Star-Varieties of proper central exponent greater than two

TL;DR

This paper investigates associative algebras with involution that have a proper central *-exponent greater than two, identifying specific algebras that characterize such varieties.

Contribution

It constructs a finite list of algebras with involution and proves their relevance to varieties with exponent exceeding two.

Findings

Established the existence of the proper central *-exponent as an integer.

Identified a finite list of algebras associated with exponent greater than two.

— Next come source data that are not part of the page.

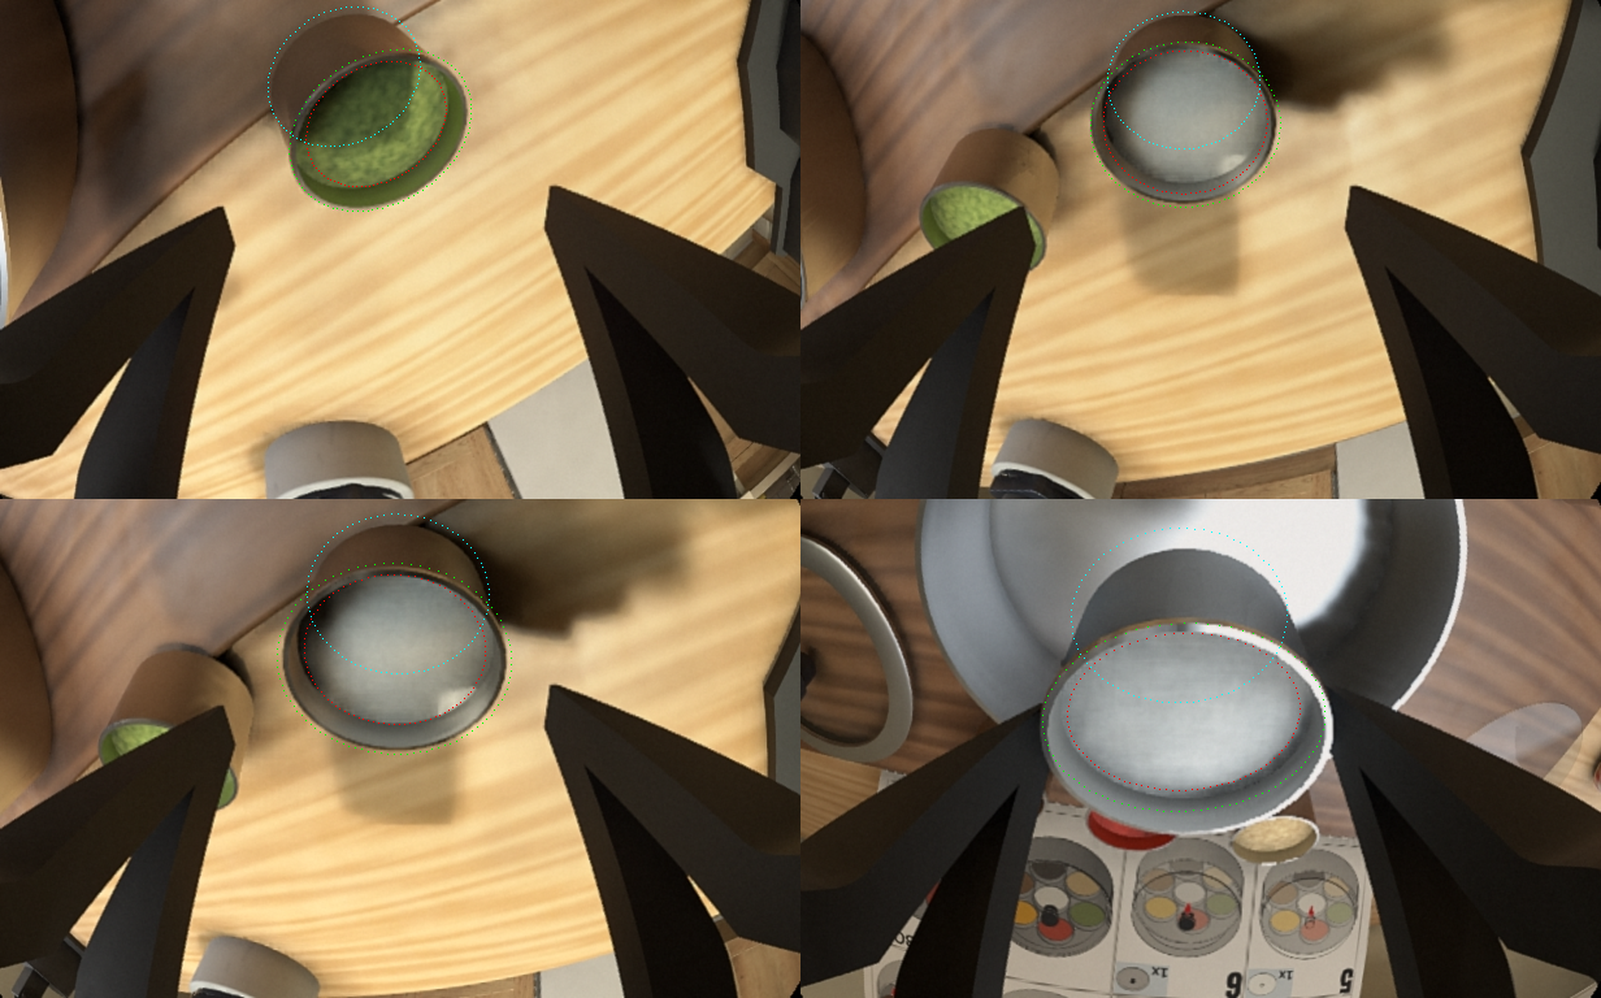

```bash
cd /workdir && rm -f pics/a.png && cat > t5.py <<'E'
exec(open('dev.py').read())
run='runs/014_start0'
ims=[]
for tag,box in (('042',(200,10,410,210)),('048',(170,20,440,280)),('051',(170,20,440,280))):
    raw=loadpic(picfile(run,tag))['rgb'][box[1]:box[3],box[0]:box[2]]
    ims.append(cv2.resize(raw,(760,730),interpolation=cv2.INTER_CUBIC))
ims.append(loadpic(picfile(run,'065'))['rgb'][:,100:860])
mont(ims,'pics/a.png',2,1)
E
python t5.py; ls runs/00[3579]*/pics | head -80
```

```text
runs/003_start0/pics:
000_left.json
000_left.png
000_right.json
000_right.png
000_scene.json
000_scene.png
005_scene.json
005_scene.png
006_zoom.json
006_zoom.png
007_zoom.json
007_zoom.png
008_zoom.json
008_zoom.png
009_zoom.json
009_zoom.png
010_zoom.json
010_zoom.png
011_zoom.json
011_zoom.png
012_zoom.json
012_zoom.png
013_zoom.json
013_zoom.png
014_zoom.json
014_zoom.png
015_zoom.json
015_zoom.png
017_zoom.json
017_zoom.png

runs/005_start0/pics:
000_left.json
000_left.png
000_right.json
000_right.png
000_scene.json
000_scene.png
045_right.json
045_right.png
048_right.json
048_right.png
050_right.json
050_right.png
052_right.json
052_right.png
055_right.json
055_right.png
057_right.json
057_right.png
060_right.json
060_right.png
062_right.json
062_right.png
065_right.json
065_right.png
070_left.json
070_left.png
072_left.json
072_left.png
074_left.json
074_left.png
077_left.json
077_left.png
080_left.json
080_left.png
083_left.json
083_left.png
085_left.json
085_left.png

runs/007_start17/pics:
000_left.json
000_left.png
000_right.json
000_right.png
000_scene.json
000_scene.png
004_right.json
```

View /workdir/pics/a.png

Proved that such varieties must contain at least one algebra from this list.

Abstract

Let $F$ be a field of characteristic zero and let $ \mathcal V^* $ be a variety of associative $F$-algebras with involution *. Associated to $ \mathcal V^* $ are three sequences: the sequence of \(*\)-codimensions \( c^{*}_n(\mathcal V^*) \), the sequence of central \(*\)-codimensions \( c^{*,z}_n(\mathcal V^*) \) and the sequence of proper central \(*\)-codimensions \( c^{*,\delta}_n(\mathcal V^*) \). These sequences provide information on the growth of, respectively, the *-polynomial identities, the central *-polynomial and the proper central *-polynomial of any generating algebra with involution $A$ of $ \mathcal V^*.$ In \cite{MR2022} it was proved that $exp^{*,\delta}(\mathcal V^*)=\lim_{n\to\infty}\sqrt[n]{c_n^{*,\delta}(\mathcal V^*)}$ exists and is an integer called the proper central $*$-exponent. The aim of this paper is to study the varieties of associative algebras with involution of proper central $*$-exponent greater than two. To this end we construct a finite list of algebras with involution and we prove that if $exp^{*,\delta}(\mathcal V^*) >2$, then at least one of these algebras belongs to $\mathcal V^*$.